On the way to Busy Bee, Charlie was expectedly chatty. He asked nearly every by-passer along the way “Busy Bee?” On arrival, we see that Busy Bee was quite busy…at nearly 10:00pm. Filled with mostly young foreigners, we step up to the round bar, the bartenders working in a pit-like area, and order up two beers then look around for a place to hang out and maybe find Ross and Nick. They are nowhere to be found but we find more pool tables and hop in. Between the two of us, we become immediate friends with everyone in the room. A knucklehead from Chicago; a couple of danish girls; a guy from Dublin with a huge beard and wicked thick accent; a few people from Germany and Scotland. And Charlie’s favorite: a very pretty and sweet blond-haired girl from Honolulu who I introduced him to.
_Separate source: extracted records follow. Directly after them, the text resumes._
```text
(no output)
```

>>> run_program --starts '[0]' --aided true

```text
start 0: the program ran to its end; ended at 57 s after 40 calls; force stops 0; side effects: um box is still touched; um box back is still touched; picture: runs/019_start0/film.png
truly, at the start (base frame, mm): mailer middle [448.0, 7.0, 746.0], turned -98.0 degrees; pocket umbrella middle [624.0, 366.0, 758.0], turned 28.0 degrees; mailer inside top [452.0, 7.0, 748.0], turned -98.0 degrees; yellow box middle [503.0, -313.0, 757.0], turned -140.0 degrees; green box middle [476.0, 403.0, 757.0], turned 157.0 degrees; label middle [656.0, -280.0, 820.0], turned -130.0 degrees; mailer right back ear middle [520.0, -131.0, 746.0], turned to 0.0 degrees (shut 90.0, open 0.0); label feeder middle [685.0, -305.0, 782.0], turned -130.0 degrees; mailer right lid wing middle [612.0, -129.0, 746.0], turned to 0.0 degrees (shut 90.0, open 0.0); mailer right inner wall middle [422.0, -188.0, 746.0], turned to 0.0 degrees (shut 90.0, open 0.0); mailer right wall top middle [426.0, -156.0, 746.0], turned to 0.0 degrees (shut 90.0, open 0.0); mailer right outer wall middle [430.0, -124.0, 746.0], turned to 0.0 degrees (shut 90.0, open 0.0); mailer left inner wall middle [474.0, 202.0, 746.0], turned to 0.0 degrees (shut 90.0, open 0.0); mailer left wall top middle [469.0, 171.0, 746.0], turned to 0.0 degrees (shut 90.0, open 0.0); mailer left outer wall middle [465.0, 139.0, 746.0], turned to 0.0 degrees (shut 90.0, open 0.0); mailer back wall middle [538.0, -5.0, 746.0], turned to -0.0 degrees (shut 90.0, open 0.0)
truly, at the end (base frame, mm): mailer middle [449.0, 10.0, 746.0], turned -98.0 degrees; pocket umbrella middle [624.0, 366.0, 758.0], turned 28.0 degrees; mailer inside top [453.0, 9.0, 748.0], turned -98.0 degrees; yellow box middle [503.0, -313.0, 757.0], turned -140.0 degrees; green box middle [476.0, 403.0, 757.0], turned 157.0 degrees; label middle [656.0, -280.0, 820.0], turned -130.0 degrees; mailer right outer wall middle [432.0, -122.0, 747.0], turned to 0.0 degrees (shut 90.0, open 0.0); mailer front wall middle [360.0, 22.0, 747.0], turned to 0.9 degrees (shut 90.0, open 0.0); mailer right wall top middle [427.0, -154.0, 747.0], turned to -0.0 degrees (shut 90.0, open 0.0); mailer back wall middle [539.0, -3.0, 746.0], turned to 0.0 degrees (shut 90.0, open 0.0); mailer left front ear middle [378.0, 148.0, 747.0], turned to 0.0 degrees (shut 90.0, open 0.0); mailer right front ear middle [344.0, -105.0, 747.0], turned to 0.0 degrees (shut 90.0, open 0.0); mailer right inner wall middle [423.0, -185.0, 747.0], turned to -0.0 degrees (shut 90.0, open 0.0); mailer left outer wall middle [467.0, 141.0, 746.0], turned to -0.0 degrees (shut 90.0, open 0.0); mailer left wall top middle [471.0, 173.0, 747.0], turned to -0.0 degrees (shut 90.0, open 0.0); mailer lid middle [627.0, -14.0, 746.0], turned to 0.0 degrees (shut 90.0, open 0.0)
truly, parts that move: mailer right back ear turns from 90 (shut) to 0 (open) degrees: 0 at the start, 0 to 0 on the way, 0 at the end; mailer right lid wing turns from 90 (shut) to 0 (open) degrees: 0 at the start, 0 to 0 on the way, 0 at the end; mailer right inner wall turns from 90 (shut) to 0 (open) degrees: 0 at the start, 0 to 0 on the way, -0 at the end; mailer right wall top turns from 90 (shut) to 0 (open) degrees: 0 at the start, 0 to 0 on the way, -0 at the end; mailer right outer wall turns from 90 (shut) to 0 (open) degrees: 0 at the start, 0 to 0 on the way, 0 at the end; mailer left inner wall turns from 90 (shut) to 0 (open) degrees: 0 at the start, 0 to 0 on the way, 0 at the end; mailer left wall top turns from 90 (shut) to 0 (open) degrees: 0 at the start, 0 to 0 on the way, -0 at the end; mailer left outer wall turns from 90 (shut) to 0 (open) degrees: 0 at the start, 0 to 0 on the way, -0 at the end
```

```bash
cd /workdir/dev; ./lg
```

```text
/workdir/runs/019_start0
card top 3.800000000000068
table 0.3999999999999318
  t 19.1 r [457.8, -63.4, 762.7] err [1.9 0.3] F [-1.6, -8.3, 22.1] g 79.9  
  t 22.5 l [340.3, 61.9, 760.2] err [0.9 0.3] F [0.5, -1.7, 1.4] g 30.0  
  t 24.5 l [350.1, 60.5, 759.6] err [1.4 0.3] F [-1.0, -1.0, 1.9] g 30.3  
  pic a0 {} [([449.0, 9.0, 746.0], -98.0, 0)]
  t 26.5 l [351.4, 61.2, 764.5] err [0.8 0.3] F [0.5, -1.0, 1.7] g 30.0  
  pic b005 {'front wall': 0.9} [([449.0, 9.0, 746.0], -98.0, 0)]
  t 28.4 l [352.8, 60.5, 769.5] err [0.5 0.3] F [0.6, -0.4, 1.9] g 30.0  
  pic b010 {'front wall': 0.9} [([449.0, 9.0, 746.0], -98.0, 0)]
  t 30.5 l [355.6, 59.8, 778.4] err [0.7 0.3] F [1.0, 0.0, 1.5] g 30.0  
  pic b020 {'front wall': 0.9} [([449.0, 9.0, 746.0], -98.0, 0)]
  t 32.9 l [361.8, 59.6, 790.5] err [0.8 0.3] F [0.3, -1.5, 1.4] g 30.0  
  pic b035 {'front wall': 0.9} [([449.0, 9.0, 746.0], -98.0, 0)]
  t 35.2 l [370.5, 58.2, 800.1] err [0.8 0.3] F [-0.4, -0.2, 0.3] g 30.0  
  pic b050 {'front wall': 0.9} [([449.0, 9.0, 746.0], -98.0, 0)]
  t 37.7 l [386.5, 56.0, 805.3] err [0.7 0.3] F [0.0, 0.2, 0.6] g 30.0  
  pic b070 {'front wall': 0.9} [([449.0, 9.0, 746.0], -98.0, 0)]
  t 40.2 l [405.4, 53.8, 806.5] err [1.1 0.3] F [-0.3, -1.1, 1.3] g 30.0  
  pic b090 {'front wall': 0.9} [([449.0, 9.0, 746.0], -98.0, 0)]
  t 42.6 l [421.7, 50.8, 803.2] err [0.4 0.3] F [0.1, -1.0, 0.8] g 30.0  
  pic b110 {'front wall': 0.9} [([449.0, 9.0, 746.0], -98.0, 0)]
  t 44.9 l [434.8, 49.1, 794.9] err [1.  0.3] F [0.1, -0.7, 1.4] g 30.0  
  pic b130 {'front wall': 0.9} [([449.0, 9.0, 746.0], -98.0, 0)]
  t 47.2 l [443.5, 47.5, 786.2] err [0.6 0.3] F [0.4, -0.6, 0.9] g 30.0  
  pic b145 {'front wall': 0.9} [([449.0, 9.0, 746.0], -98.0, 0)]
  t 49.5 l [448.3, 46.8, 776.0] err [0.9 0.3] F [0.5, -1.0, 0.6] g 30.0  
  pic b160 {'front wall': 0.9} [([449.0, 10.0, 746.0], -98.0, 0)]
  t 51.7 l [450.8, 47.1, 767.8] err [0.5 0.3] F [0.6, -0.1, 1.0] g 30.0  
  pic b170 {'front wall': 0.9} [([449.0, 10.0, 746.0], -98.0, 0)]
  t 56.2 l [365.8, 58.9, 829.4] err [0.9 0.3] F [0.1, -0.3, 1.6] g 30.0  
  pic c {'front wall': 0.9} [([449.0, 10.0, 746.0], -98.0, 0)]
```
Charlie and Rachel chatted things up while I took his turns at the table, getting whooped by the locals.
Lights Out, Already!
The Nepali I played several rounds of pool with unexpectedly put down the pool cues and turned off the lights and the end of our game. Then he encouraged Charlie and I — as well as others — that it was time to go. Very hard to convince Charlie to leave — he was in love! The three of us (Rachel included) did a quick film on his go pro and we said goodbye…a long goodbye. Once outside, he immediately started ranting about the big dope she was with. I asked if he got her info and he basically said it didn’t really matter much to him — he was recently broken-hearted and noticably bouncing back strong.
We walk quickly down the quiet streets of Pokhara, once bustling and brimming with energy but now a ghost town at 11:30pm. I find myself longing to feed a stray dog, which properly amuses Charlie seeing that I haven’t got anything to offer the mangy pup (though I’m sure he could leave me with a hell of a disease).
We arrive to our hotel, say a fond farewell, and I crash hard.